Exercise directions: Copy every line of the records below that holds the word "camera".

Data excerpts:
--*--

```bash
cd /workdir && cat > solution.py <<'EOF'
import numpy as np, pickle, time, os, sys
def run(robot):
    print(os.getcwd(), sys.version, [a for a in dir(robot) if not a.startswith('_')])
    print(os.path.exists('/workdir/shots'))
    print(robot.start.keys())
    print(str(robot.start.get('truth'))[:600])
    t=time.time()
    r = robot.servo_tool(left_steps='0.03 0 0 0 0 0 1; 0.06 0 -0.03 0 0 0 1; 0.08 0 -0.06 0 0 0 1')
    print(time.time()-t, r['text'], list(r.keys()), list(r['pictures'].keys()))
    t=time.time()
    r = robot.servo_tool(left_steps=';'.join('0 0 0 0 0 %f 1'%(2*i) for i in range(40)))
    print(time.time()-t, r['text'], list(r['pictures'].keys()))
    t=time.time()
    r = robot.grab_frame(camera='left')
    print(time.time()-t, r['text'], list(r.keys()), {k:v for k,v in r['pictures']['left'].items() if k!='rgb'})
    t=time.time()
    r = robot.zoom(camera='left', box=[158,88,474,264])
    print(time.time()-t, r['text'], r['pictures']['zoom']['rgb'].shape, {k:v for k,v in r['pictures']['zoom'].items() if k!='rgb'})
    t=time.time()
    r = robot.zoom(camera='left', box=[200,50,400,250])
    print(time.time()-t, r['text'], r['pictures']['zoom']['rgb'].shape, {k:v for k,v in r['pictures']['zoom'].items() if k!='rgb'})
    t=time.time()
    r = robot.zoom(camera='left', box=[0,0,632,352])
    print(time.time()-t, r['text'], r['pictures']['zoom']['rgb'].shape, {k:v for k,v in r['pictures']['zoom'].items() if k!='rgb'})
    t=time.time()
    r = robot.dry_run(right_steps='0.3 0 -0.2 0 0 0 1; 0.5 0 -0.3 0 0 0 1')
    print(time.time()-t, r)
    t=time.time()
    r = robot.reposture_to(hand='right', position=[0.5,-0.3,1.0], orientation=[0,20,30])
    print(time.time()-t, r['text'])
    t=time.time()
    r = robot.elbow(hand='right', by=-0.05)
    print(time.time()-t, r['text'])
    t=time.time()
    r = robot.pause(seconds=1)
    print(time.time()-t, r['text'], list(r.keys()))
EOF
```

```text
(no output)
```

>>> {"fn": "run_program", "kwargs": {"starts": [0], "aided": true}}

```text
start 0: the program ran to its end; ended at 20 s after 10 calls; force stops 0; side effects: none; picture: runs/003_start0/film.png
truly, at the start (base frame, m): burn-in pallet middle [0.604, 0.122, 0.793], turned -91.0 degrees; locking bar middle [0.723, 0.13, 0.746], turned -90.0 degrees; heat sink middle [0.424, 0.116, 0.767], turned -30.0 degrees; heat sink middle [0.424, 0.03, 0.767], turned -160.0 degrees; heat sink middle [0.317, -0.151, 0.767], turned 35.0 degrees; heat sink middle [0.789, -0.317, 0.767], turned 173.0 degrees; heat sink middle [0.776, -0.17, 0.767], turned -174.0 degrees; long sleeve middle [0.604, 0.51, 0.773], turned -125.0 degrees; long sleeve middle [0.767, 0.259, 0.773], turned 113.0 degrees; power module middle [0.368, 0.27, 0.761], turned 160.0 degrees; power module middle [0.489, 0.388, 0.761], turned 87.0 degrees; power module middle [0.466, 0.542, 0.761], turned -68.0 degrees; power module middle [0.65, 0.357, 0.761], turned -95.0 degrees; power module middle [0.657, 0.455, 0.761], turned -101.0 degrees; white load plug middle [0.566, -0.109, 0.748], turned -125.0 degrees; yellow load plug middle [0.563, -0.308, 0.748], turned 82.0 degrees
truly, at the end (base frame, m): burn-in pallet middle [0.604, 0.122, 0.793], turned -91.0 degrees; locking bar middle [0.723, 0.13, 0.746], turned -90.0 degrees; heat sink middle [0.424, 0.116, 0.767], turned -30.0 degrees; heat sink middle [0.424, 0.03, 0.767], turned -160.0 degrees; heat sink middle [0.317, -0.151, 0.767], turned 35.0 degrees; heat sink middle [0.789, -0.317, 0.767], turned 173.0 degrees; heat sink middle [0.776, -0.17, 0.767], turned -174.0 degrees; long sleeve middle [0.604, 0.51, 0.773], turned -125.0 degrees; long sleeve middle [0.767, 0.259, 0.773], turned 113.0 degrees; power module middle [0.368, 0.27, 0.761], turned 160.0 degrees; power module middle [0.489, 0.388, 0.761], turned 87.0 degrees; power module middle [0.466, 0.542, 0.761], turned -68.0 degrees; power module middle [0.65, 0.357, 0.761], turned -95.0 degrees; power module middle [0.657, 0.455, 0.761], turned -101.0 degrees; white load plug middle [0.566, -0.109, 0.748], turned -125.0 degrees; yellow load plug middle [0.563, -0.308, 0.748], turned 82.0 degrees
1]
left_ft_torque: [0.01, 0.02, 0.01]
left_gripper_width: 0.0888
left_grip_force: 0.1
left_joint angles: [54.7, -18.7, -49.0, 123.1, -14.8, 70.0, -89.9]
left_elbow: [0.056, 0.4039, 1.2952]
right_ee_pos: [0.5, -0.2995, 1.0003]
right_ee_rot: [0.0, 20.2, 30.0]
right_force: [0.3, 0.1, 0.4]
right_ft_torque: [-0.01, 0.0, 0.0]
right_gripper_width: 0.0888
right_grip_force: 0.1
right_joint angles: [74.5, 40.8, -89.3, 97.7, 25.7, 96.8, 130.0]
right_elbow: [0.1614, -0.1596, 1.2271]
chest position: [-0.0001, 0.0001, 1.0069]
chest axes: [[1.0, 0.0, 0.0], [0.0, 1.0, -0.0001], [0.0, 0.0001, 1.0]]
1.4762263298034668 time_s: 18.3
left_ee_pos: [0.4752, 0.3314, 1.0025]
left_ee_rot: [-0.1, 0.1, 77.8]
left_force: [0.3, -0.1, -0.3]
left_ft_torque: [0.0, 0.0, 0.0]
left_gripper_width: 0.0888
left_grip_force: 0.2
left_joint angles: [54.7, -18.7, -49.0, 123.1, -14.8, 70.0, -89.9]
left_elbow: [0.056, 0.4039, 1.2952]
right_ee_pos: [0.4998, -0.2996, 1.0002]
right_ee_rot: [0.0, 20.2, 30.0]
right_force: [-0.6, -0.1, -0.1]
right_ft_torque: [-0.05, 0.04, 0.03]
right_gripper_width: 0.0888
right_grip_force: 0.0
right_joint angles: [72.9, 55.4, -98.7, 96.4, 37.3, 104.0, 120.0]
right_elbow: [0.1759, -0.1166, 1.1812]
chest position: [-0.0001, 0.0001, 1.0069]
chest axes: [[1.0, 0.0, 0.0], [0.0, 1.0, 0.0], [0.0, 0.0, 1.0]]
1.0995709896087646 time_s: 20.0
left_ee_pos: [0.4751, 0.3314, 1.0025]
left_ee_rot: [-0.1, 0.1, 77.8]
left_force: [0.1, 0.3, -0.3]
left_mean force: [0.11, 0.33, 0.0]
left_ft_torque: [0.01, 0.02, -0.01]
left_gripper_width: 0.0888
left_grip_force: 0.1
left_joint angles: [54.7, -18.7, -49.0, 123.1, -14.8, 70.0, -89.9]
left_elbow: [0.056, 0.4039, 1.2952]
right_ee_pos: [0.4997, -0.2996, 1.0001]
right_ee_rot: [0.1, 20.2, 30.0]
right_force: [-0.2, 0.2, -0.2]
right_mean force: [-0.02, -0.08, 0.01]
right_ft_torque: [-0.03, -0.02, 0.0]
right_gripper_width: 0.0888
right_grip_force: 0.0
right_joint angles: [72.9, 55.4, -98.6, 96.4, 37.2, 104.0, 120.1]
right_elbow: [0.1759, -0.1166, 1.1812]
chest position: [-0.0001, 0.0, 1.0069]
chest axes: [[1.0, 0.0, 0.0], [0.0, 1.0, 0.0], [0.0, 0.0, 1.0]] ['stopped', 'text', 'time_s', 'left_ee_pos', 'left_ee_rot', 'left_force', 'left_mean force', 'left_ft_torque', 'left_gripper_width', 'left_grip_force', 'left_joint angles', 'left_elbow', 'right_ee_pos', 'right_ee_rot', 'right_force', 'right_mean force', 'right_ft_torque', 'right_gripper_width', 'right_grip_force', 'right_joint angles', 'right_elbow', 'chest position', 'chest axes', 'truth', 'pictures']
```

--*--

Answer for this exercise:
    r = robot.grab_frame(camera='left')
    r = robot.zoom(camera='left', box=[158,88,474,264])
    r = robot.zoom(camera='left', box=[200,50,400,250])
    r = robot.zoom(camera='left', box=[0,0,632,352])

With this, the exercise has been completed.